- Brent crude futures rose 35 cents, or 0.8%, to $41.86 a barrel by 0446 GMT. U.S. West Texas Intermediate (WTI) crude futures climbed 38 cents, or 1%, to $39.22 a barrel.
MELBOURNE/TOKYO: Oil prices rose around 1% on Friday, adding to gains in the previous session, after OPEC producers and allies promised to meet commitments on cutting supply and two major oil traders said demand was recovering well.

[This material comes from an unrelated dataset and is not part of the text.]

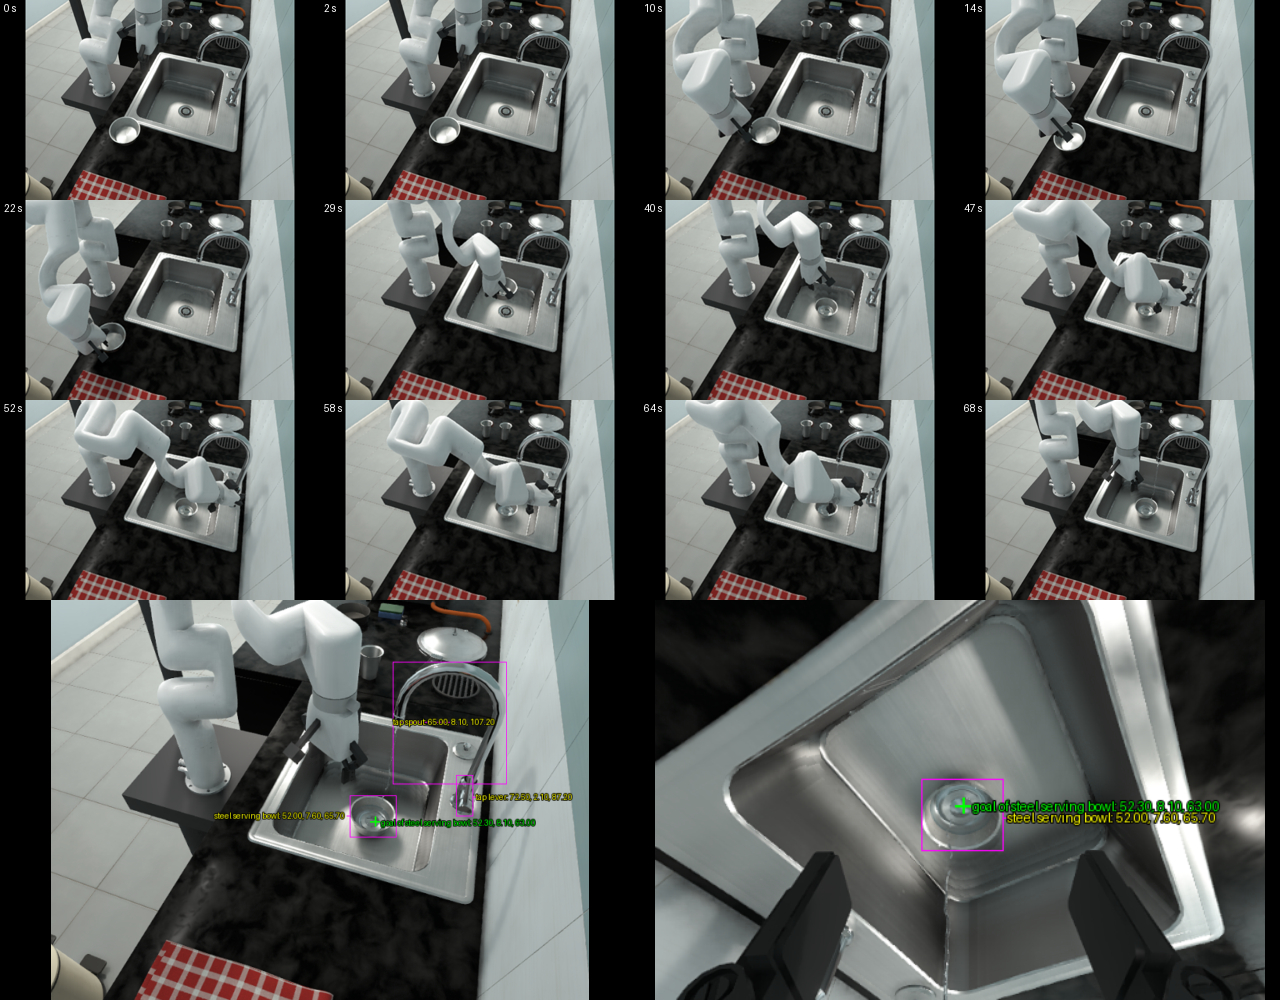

Brent crude futures rose 35 cents, or 0.8%, to $41.86 a barrel by 0446 GMT. U.S. West Texas Intermediate (WTI) crude futures climbed 38 cents, or 1%, to $39.22 a barrel. Both contracts rose around 2% on Thursday and are heading for weekly gains of 8%.
Plans by Iraq and Kazakhstan to make up for overproduction in May on their supply cut commitments supported the market. The promises came out of a meeting by a panel monitoring compliance by the Organization of Petroleum Exporting Countries and its allies, a grouping called OPEC+.
If the laggard producers do compensate over the next three months for their overproduction, that will effectively take extra barrels out of the market, even if OPEC+ does not extend its record 9.7 million barrels per day supply cut beyond July.
Near-term optimism around those make-up supply cuts easing pressure on storage helped tip Brent into ‘backwardation’ on Thursday for the first time since early March, with the August contract rising to 9 cents above September LCOc1-LCOc2 on Friday.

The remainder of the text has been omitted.